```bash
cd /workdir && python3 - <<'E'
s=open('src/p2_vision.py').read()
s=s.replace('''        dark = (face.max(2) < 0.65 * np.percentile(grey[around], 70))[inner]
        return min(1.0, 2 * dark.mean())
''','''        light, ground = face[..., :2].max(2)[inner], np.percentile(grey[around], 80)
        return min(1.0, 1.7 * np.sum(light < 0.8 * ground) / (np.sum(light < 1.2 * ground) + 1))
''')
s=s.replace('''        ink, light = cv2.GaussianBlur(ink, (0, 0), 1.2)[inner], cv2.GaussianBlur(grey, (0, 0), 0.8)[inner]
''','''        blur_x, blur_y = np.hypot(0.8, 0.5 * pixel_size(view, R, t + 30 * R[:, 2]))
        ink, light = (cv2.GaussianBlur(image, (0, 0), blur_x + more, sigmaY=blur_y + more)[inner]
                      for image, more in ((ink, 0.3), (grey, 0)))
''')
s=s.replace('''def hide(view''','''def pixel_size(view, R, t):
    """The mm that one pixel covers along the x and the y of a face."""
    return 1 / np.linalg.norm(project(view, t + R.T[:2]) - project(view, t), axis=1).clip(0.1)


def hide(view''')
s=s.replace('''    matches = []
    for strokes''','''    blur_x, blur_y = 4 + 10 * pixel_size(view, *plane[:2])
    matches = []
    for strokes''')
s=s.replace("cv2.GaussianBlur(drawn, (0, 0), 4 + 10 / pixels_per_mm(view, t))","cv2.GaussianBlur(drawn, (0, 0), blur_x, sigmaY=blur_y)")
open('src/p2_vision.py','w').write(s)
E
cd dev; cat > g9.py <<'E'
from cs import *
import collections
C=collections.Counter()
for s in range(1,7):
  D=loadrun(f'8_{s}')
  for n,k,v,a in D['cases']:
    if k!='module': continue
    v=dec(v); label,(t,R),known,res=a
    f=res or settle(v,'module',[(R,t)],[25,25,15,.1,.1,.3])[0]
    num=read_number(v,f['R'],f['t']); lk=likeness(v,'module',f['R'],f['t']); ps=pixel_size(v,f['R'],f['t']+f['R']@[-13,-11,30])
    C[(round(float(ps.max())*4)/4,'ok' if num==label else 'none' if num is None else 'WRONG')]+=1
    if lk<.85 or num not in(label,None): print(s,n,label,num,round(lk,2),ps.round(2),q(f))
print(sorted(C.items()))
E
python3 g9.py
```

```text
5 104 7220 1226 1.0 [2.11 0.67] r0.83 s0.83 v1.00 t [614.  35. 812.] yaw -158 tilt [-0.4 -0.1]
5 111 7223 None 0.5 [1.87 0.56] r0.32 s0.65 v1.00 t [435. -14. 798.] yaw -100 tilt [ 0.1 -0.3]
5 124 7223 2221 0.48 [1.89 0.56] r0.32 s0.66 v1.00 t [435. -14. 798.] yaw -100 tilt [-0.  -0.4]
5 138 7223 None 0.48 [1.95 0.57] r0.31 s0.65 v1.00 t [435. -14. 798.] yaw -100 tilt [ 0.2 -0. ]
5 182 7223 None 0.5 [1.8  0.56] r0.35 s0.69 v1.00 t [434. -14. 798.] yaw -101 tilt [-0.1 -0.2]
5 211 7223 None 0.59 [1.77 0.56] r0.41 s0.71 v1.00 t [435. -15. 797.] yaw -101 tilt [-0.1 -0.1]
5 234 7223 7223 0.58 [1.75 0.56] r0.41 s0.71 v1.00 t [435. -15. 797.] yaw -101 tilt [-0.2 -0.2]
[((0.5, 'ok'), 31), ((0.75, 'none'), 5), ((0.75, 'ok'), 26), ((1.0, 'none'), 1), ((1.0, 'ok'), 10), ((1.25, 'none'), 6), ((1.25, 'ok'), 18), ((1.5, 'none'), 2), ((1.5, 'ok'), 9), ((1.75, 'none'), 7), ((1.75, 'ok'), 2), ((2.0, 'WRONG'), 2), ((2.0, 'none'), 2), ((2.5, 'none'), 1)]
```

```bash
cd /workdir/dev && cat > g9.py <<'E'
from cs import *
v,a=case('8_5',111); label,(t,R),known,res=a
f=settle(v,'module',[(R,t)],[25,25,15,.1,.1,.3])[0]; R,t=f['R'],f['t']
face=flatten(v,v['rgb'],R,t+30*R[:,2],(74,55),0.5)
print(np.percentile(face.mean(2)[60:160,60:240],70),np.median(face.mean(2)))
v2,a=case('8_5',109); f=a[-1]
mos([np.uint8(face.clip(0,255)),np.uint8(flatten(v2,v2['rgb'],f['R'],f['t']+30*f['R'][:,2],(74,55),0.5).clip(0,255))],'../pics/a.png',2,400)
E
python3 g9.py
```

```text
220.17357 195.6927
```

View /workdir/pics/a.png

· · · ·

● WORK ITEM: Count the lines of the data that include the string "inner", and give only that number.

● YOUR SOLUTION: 4